Outfitted with a stacked ensemble who probably sucked up a good chunk of the films $90 million budget, leaving scraps for the visual effects departments as evident by the bombastic finale with graphics that resemble pre-2000, “Bullet Train” has the tempo cranked to gonzo and exhaustingly dull levels. Leitch, an original mastermind behind the successful “Deadpool” franchise and, at one point, Pitt’s stunt double, has made a career out of choreographing wild action sequences and helping write the hitman code of ethics (see the “John Wick” universe). His usual flair and attention to detail sizzles out within the first twenty minutes of “Bullet Train” once it becomes apparent, thanks to eye-rolling needle drops, obnoxious title card introductions, and people killing each other for no clear reason, he can’t keep the story on track.
Inspired by the bestselling 2010 novel by Japanese author Kotoro Isaka, this lame action-comedy is set aboard a speedy bullet train headed from Tokyo to Kyoto where, like an Agatha Christie novel, a litany of wacky personalities are brought together by fate with their murderous plotting colliding at once. Cue the jump cuts, flashbacks, stabbings, shootings, and venomous snakes in rapid, spit-fire succession which makes you long for the simplicity of “Smokin’ Aces” (words I never expected to say again in my lifetime).
Pitt makes the ride a little less hollow, waltzing on-screen in a bucket hat, nerdy glasses, and an attitude towards resolve rather than punches. He plays a “snatch and grab” for hire nicknamed “Ladybug” sent on the train by his unseen handler (Sandra Bullock sounding board as hell) to retrieve a cash stuffed silver briefcase. It’s an easy job with minimal interaction until it isn’t, and he gets in a bloody tete-a-tete with… Bad Bunny?
Elsewhere on the train sits the other killers: Tangerine (Aaron Taylor-Johnson) and Lemon (Briand Tyree Henry), two cockney accented fellows with an unhealthy (and unfunny) obsession with Thomas the Train, who are transporting the son of an oligarch which they rescued from a gang of thugs and held the money inside the briefcase for ransom purposes. Meanwhile, you’ll spot several bloodthirsty gangsters and one teenager with skin in the game: There’s Joey King’s the Prince, a sociopathic high schooler; a Japanese killer nicknamed “The Father” (Andrew Koji), on a revenge quest after his son was almost murdered, and his elder (screen legend Hiroyuki Sanada).

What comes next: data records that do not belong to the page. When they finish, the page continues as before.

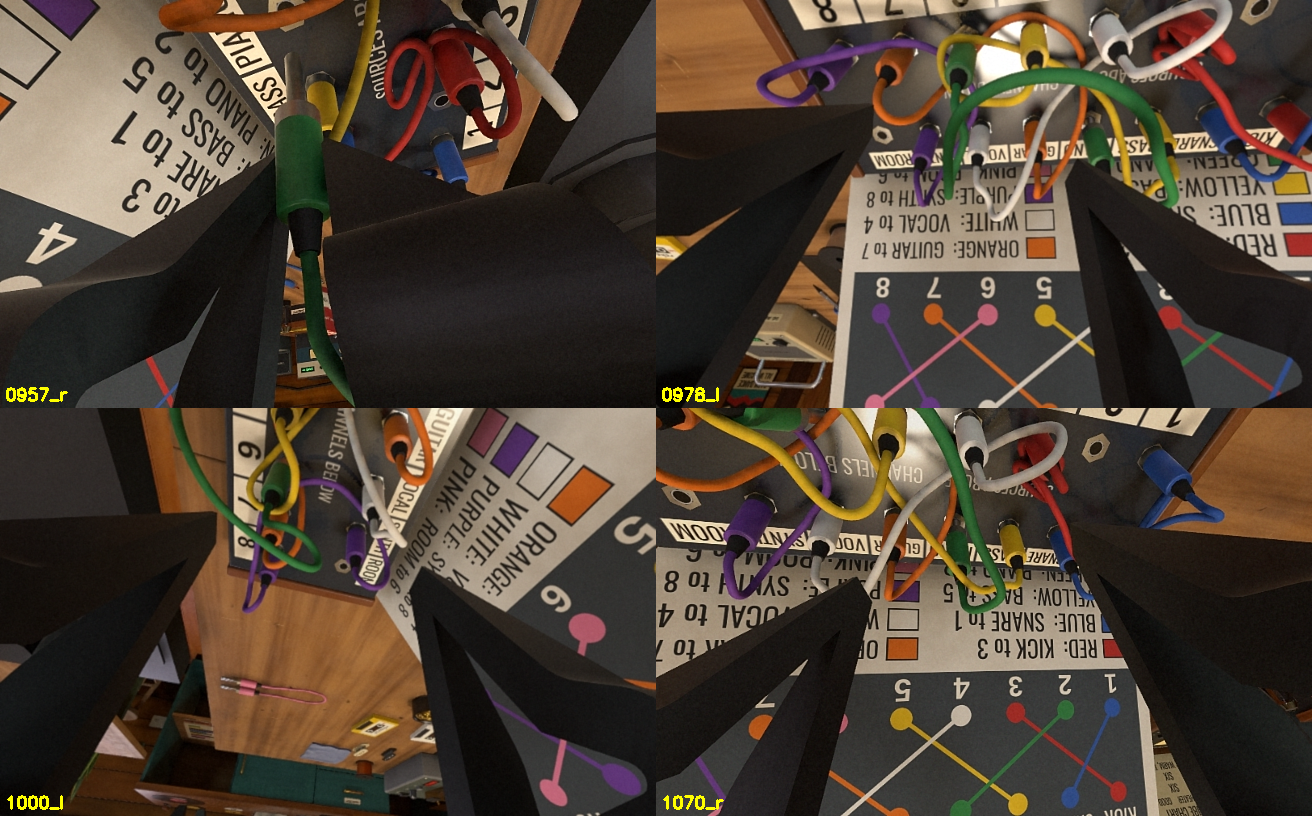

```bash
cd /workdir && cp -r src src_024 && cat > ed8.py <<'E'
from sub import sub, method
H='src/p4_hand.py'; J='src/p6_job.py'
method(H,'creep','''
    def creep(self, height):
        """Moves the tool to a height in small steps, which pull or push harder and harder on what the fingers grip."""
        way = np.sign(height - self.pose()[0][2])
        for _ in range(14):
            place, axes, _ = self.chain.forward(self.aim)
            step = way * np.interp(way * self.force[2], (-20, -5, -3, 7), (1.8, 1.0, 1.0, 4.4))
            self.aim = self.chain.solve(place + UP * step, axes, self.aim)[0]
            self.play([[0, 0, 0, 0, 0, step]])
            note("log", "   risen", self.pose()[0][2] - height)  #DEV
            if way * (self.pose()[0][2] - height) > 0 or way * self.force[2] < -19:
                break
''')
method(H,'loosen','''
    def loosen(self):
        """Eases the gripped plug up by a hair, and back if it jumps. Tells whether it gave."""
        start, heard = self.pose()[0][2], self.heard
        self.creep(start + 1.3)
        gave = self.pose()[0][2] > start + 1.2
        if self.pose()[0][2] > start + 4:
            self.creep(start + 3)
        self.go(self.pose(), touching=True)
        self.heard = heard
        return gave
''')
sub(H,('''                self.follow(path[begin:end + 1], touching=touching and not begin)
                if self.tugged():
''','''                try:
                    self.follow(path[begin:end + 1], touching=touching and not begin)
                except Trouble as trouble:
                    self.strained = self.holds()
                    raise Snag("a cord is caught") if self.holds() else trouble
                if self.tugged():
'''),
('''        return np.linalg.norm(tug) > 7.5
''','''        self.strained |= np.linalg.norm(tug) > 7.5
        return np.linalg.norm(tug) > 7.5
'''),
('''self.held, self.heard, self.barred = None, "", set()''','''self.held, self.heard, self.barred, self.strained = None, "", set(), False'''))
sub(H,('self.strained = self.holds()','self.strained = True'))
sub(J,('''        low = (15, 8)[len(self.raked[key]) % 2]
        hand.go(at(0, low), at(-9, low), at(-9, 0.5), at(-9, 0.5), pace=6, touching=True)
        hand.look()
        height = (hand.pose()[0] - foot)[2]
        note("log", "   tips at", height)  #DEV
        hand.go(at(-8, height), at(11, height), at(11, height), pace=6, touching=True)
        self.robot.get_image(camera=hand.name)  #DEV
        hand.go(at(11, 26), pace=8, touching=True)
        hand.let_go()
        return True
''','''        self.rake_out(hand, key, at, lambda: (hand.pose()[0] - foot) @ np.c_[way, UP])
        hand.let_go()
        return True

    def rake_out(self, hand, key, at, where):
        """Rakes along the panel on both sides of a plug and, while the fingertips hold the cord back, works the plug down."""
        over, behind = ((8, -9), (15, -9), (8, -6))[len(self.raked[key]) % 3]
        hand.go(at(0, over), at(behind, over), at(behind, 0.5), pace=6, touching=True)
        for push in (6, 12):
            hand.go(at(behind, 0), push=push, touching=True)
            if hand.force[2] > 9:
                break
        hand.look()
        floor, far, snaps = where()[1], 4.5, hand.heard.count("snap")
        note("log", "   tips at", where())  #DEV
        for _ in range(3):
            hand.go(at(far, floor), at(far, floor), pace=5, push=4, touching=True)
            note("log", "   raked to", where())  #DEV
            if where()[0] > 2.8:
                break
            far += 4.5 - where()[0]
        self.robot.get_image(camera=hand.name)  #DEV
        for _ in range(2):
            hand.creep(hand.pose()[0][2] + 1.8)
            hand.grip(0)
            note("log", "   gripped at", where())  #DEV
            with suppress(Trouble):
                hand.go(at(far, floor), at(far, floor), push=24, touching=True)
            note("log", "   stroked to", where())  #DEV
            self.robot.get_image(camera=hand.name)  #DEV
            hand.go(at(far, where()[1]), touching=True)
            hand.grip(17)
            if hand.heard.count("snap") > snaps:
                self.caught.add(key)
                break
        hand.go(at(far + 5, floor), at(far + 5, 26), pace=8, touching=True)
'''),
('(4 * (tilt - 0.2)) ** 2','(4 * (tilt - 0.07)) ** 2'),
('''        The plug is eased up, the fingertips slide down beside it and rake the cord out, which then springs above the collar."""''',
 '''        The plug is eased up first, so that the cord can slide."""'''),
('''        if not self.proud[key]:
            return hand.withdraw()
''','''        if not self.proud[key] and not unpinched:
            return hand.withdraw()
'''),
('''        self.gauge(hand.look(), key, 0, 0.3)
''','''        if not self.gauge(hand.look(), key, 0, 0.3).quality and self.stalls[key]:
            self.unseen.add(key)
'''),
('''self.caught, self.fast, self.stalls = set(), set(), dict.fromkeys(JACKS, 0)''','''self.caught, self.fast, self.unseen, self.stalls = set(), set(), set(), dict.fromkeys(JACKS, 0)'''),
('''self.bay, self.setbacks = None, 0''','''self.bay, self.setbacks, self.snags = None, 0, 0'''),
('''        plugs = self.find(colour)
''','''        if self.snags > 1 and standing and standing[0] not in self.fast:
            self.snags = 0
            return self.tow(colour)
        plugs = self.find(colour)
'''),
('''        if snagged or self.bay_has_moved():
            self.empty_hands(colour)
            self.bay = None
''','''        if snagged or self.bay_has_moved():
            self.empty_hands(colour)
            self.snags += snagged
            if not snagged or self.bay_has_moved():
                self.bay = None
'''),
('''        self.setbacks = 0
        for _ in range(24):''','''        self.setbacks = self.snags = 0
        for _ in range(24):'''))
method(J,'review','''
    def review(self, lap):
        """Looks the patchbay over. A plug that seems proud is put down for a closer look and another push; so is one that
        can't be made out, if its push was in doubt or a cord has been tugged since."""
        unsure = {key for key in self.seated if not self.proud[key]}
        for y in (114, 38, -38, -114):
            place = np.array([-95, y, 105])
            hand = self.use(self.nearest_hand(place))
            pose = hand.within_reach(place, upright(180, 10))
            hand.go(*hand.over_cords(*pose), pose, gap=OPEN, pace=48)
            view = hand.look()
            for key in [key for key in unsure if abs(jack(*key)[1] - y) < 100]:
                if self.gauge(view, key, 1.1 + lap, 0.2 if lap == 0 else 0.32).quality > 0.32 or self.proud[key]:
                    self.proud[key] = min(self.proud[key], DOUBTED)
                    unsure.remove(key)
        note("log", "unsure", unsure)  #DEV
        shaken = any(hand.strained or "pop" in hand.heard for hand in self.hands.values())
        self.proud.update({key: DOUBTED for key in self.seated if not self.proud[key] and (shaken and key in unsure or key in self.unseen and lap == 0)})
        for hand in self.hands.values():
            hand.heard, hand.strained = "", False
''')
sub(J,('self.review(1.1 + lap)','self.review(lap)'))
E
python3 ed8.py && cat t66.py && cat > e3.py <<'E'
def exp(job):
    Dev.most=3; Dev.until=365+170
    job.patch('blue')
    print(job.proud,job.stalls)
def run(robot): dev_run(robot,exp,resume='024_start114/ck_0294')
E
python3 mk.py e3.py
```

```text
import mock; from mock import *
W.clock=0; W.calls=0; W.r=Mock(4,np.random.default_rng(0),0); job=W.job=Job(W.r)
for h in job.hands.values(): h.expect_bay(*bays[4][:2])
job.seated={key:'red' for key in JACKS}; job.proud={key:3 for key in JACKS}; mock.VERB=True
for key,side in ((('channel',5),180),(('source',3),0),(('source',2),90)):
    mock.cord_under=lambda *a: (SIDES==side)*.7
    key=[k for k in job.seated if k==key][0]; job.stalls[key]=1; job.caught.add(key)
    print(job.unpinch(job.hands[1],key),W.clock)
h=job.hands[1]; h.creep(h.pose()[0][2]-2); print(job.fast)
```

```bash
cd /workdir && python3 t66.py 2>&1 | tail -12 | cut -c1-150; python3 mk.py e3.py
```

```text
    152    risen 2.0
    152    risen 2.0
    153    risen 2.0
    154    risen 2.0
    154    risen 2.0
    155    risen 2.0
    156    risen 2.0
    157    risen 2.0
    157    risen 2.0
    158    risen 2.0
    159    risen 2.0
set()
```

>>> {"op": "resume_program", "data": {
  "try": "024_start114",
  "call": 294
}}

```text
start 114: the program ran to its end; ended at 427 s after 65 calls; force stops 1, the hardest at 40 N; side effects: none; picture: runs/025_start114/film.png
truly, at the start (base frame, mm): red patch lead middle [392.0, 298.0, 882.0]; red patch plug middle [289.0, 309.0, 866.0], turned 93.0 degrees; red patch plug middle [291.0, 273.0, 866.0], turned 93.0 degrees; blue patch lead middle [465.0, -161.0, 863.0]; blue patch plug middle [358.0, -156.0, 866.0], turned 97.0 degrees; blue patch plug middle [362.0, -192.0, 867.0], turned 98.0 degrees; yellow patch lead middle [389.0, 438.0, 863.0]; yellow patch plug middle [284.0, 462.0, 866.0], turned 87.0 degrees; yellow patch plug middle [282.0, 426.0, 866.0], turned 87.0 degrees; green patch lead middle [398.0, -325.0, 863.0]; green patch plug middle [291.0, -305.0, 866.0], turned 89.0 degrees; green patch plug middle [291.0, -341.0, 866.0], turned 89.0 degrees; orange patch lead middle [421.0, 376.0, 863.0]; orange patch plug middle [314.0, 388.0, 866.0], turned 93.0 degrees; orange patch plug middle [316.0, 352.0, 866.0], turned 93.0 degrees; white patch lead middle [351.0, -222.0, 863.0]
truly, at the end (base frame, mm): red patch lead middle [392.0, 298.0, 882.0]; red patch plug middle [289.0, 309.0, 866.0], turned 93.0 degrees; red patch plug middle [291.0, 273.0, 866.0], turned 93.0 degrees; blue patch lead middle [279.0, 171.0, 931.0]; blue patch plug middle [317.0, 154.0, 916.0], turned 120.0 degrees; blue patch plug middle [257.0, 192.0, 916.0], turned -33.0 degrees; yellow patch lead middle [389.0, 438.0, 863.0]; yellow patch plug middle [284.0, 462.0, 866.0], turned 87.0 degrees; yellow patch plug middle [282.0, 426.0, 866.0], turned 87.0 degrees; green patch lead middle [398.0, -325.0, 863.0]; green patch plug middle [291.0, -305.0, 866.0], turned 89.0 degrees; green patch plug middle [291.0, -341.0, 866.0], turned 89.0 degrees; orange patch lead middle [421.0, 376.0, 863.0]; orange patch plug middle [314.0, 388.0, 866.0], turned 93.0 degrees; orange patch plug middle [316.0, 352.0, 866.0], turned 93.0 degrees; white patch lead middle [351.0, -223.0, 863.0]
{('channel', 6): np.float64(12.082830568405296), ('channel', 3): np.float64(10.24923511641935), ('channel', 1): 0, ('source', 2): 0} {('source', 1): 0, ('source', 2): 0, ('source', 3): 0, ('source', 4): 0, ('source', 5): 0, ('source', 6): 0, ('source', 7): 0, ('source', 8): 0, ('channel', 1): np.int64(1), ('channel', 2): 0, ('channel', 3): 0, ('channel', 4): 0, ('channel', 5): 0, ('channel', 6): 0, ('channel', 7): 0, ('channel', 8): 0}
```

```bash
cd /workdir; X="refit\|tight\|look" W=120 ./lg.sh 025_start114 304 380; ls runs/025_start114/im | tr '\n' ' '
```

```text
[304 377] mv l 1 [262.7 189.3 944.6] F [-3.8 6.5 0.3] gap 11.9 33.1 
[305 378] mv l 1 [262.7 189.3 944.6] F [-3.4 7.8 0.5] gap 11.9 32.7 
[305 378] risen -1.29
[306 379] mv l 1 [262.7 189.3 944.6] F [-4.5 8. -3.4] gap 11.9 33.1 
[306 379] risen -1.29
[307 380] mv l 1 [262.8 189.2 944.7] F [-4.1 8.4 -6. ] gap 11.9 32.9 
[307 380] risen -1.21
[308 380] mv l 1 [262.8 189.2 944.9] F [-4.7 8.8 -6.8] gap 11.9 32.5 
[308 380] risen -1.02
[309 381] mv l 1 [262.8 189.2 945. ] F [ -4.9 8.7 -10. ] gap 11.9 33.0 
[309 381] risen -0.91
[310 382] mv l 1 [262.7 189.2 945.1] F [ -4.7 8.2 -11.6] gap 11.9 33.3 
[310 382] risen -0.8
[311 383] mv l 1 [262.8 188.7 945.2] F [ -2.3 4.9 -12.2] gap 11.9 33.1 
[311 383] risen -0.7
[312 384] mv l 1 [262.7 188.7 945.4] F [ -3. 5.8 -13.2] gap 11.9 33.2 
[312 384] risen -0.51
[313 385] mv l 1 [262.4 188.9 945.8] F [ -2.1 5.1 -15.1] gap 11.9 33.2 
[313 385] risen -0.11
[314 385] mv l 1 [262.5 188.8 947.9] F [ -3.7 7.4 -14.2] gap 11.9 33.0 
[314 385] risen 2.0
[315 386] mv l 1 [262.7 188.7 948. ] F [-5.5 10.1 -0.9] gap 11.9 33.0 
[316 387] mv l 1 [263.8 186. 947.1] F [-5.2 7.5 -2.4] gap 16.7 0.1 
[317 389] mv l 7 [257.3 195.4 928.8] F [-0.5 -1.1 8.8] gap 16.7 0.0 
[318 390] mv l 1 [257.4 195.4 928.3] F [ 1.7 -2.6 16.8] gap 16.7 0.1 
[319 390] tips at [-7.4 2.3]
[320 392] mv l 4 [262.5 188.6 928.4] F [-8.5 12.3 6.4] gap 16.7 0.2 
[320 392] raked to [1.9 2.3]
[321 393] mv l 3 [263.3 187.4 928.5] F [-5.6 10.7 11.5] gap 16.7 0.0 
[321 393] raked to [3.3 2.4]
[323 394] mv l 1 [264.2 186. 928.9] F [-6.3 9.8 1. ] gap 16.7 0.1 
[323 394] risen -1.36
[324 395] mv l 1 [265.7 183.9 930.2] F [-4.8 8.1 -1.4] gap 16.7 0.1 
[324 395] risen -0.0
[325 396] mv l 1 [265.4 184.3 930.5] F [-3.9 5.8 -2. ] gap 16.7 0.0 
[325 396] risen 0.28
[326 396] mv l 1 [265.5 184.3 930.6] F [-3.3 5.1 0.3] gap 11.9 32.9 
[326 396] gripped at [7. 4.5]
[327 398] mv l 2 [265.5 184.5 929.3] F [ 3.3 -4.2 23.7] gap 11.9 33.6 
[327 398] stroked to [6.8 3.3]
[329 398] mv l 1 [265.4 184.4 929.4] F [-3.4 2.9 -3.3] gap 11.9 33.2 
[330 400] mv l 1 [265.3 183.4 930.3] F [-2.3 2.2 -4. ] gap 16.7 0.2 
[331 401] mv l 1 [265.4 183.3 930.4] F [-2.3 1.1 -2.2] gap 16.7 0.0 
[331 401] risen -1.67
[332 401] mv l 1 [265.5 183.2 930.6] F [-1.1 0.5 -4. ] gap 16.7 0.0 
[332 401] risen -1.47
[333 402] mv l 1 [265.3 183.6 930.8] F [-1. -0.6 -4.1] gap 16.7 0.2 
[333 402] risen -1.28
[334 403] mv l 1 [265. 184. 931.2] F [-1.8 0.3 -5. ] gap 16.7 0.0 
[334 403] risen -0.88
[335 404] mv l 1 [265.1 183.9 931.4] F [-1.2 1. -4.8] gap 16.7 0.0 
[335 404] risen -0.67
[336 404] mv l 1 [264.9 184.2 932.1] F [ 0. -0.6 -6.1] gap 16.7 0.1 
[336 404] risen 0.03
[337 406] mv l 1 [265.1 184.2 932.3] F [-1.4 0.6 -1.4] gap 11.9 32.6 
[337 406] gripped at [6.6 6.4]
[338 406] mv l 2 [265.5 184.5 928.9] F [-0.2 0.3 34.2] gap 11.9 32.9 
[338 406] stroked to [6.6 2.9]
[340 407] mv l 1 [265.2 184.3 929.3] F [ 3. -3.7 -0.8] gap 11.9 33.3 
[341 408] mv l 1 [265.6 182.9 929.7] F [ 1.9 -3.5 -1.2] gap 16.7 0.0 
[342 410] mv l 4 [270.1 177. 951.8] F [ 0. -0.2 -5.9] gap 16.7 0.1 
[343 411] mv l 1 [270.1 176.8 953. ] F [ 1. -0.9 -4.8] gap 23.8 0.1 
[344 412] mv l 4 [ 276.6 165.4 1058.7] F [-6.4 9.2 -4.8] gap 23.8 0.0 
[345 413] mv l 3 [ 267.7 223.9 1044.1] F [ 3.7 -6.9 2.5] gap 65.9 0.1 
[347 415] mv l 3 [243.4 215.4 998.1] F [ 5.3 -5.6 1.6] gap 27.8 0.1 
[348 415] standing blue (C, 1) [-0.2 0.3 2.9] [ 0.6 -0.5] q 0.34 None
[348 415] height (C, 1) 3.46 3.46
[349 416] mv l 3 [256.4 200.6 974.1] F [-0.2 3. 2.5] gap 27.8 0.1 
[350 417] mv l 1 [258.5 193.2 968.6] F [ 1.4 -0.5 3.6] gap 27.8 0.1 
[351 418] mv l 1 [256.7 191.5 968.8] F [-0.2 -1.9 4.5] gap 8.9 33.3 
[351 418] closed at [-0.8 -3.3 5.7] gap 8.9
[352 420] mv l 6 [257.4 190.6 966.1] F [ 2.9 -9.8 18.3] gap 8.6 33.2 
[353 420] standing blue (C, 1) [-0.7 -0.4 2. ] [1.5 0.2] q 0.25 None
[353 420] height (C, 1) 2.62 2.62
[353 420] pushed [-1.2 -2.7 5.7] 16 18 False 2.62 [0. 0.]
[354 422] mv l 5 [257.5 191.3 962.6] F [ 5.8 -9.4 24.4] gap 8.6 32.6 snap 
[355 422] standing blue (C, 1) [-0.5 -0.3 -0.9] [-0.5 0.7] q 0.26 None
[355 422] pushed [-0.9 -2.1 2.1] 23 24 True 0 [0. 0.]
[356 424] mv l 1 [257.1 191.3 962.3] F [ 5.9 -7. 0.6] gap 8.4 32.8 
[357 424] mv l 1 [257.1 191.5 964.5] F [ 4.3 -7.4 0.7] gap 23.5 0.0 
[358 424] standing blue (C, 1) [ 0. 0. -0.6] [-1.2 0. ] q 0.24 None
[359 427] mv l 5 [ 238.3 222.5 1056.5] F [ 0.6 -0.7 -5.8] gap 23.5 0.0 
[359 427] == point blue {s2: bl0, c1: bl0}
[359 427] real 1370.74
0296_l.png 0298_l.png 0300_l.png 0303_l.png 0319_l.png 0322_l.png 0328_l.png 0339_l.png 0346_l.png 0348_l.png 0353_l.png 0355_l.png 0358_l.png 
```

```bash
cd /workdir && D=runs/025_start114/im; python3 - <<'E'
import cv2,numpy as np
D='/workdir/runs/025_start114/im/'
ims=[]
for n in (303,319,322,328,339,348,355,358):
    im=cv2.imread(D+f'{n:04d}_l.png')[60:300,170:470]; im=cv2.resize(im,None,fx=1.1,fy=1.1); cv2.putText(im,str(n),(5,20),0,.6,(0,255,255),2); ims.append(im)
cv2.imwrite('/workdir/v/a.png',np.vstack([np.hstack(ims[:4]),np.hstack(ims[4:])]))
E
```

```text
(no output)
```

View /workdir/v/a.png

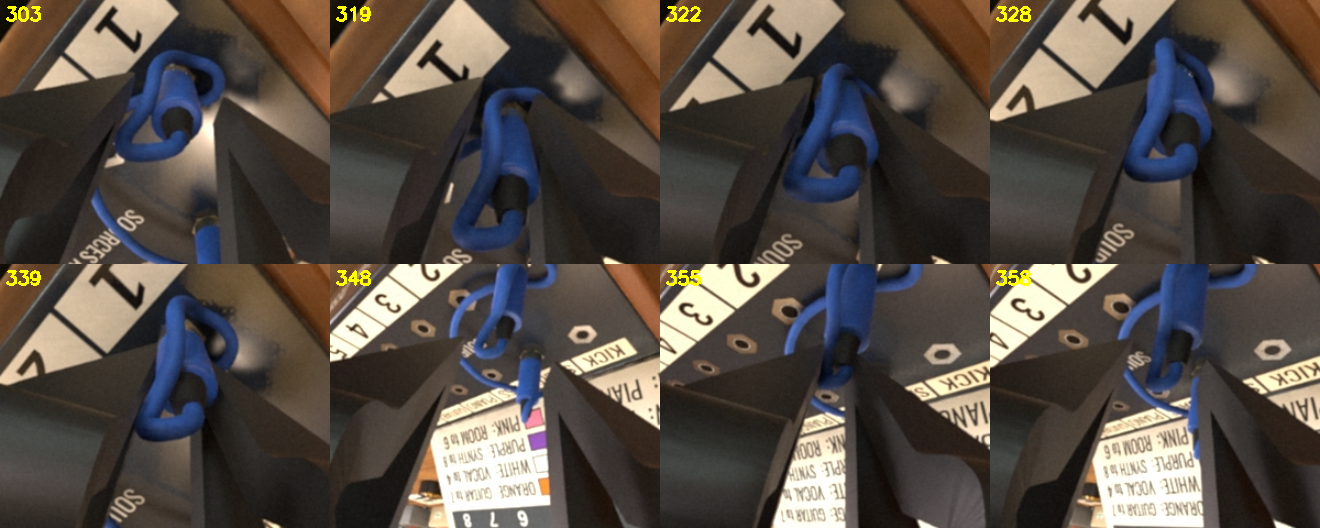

Even when you think the train has left the station, Leitch and co introduce characters ad nauseum, including Wolf (Benito A Martinez Ocasio), Hornet (Zazie Beetz), and the final boss known as the White Death (Michael Shannon). Each of these performers, none more so than Shannon, are wasted the longer “Bullet Train” slogs on. Occasional spurts of chaotic violence and the boy-ish, cutesy nature of Pitt’s performance are stagnant reminders of the talent corralled here and though it could be enough to convince moviegoers there’s something here, “Bullet Train” overextends and ends up crashing into cinematic oblivion.
BULLET TRAIN opens in theaters Friday, August 5th.